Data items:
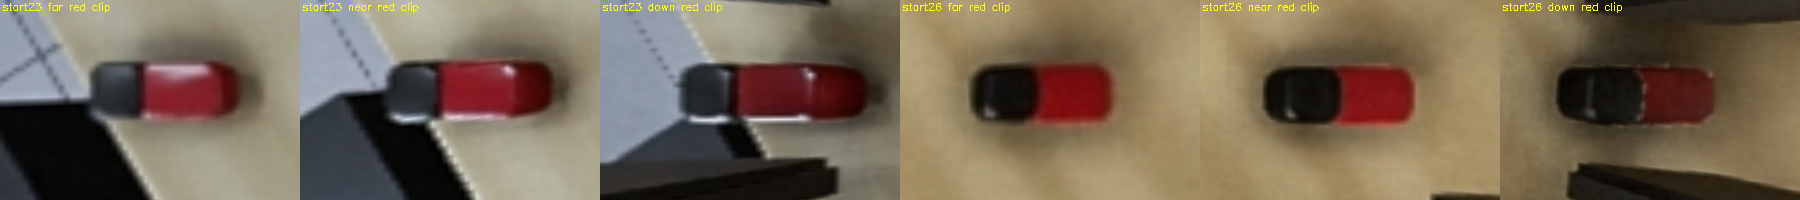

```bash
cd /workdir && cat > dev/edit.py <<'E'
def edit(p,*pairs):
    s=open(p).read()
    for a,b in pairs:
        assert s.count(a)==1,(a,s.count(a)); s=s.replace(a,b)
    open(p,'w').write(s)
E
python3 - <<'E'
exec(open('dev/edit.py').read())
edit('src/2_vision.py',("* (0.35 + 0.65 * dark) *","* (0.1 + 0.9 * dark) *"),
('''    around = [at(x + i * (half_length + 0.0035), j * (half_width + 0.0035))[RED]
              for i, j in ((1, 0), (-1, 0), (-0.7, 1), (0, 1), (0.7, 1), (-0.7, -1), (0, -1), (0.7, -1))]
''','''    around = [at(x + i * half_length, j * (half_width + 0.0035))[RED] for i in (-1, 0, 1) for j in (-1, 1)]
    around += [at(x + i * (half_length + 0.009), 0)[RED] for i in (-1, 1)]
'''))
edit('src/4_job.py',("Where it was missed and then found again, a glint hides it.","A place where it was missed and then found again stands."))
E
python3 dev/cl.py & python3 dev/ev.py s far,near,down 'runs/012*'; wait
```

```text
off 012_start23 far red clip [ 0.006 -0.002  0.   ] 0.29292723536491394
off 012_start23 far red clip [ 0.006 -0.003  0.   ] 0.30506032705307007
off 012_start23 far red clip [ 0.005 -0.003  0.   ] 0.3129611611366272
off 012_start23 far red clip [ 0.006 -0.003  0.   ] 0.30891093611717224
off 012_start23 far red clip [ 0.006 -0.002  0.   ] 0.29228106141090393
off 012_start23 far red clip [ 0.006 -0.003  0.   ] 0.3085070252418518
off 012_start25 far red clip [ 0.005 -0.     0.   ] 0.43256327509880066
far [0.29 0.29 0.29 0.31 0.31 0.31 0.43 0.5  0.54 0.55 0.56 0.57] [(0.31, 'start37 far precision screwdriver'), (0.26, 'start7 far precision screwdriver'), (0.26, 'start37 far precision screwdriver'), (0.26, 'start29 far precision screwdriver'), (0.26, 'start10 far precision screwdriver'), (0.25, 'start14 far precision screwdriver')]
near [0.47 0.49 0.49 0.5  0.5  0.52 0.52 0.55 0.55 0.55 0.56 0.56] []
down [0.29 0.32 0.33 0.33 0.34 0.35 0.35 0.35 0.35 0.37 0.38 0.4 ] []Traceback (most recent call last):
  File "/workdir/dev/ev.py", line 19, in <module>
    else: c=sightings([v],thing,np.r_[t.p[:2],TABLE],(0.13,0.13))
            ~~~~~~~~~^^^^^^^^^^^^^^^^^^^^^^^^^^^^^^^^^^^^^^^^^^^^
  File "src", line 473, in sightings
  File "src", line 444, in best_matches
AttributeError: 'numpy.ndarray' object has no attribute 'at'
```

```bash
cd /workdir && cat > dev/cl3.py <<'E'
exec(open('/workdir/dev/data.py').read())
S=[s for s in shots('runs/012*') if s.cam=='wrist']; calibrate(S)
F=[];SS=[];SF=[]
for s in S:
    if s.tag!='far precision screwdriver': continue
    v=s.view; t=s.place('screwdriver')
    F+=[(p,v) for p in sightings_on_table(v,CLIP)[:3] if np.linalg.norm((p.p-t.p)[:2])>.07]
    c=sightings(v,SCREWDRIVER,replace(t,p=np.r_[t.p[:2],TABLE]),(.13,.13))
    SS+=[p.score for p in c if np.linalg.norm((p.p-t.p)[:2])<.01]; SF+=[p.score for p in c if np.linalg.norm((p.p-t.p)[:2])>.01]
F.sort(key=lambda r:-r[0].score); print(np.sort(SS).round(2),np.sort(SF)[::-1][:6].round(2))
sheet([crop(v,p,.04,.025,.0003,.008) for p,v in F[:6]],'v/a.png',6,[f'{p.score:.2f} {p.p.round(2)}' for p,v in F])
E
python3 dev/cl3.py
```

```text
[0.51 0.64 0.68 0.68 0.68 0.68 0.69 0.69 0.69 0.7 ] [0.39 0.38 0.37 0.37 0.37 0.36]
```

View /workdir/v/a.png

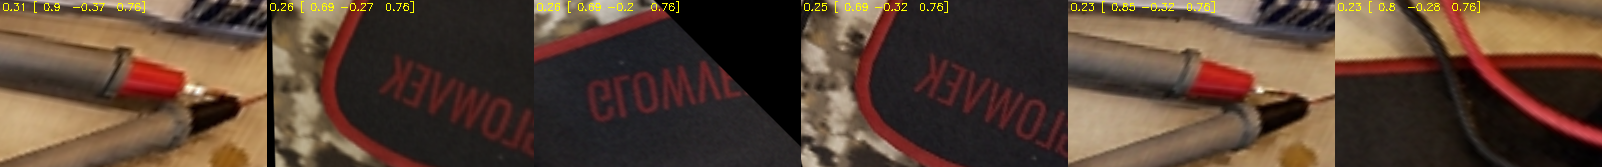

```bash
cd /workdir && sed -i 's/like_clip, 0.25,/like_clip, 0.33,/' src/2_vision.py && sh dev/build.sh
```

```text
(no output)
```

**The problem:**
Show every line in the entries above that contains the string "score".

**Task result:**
    SS+=[p.score for p in c if np.linalg.norm((p.p-t.p)[:2])<.01]; SF+=[p.score for p in c if np.linalg.norm((p.p-t.p)[:2])>.01]
F.sort(key=lambda r:-r[0].score); print(np.sort(SS).round(2),np.sort(SF)[::-1][:6].round(2))
sheet([crop(v,p,.04,.025,.0003,.008) for p,v in F[:6]],'v/a.png',6,[f'{p.score:.2f} {p.p.round(2)}' for p,v in F])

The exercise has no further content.